In the nano-world, anything can happen

By NMAH

In Michael Crichton’s 2002 sci-fi thriller, Prey, Jack Forman, a Silicon Valley computer programmer with serious job and marital problems, has been thrust into a military experiment in nanotechnology that has gone haywire. Xymos, a defense contractor on the Nevada desert, has developed molecular-scale cameras that can be injected into the bloodstream to monitor diseases—think Fantastic Voyage without Raquel Welch. The medical application, however, is only a cover for what they are actually making: clouds or “swarms” of tiny nanoscale cameras designed to spy on the enemy.

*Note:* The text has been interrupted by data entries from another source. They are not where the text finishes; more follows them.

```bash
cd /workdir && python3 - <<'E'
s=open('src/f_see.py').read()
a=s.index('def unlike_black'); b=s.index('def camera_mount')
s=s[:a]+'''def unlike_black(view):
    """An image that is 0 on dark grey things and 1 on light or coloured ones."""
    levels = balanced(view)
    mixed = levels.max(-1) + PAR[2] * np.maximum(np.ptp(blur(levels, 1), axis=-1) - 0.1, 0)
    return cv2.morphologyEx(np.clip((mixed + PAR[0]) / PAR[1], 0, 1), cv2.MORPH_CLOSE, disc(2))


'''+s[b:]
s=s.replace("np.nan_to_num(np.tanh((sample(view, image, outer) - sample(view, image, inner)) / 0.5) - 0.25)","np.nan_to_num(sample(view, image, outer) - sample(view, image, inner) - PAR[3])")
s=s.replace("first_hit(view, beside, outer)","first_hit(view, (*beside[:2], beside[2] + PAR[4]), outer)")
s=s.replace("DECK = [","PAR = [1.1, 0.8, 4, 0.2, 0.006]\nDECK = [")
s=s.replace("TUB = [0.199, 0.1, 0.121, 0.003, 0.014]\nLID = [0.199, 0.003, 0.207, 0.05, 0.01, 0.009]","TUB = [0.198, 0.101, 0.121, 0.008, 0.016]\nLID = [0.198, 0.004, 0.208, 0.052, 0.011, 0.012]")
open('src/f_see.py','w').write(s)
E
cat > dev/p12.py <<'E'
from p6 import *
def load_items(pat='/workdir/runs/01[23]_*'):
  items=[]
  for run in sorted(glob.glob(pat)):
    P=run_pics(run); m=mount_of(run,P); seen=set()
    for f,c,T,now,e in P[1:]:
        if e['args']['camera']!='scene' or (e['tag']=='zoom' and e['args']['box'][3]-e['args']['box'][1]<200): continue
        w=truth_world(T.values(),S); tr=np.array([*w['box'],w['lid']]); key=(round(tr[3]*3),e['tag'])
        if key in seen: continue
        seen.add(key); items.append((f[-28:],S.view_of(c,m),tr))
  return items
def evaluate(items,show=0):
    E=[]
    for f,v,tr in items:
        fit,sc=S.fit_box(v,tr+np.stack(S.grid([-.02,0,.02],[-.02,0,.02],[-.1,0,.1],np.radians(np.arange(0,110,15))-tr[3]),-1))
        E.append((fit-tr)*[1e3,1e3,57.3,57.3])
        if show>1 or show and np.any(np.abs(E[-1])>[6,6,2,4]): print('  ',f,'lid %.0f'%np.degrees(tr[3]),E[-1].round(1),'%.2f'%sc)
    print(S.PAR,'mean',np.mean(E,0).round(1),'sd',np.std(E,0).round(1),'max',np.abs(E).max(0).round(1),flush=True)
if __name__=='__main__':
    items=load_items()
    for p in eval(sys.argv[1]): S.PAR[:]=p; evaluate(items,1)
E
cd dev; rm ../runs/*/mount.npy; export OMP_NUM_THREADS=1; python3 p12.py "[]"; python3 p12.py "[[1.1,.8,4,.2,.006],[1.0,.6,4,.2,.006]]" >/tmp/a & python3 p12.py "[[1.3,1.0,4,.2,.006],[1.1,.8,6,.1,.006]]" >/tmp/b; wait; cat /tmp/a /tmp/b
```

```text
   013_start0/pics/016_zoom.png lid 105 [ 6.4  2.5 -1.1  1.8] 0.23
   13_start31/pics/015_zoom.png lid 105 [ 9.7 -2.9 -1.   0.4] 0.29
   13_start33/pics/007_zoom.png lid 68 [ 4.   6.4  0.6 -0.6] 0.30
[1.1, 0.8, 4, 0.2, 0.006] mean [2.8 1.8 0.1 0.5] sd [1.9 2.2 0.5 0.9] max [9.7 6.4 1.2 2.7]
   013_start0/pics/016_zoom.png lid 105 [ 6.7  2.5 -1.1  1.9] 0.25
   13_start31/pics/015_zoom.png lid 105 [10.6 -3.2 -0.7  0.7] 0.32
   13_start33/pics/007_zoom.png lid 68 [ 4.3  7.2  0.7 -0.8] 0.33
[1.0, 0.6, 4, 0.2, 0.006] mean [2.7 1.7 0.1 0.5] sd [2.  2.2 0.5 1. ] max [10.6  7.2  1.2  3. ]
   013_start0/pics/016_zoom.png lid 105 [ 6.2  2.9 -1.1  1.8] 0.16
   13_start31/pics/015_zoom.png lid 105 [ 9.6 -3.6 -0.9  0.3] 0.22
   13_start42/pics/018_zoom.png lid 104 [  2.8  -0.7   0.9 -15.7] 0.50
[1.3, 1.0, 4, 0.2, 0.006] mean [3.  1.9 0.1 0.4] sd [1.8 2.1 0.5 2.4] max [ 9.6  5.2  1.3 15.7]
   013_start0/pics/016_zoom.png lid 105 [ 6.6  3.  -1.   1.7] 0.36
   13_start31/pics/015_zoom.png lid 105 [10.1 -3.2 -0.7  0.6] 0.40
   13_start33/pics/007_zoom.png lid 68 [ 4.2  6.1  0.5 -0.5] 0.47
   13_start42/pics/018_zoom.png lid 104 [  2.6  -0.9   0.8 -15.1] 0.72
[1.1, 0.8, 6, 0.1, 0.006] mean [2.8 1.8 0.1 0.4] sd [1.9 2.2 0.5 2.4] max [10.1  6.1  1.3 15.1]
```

Jack’s wife works for the same top-secret firm, and things quickly get terribly personal for him. But his real problem is trying to bring a runaway technology back under control. It seems that Xymos has magically achieved the fantasy goal of nanotechnology: not only creating molecules by manipulating atoms, but programming atoms to come together on their own, a process known as “self-assembly.” The problem is that, once they can self-replicate, these nanoparticles start to behave functionally like living creatures; they don’t need humans anymore and anything can happen. Armed with a smidgeon of artificial intelligence, the swarms, so called for their mimicry of the social behavior of bees, are able to learn and evolve with astonishing speed. They go after Jack and anyone who threatens their freedom. The whole world is at peril. Jack wins, but just barely.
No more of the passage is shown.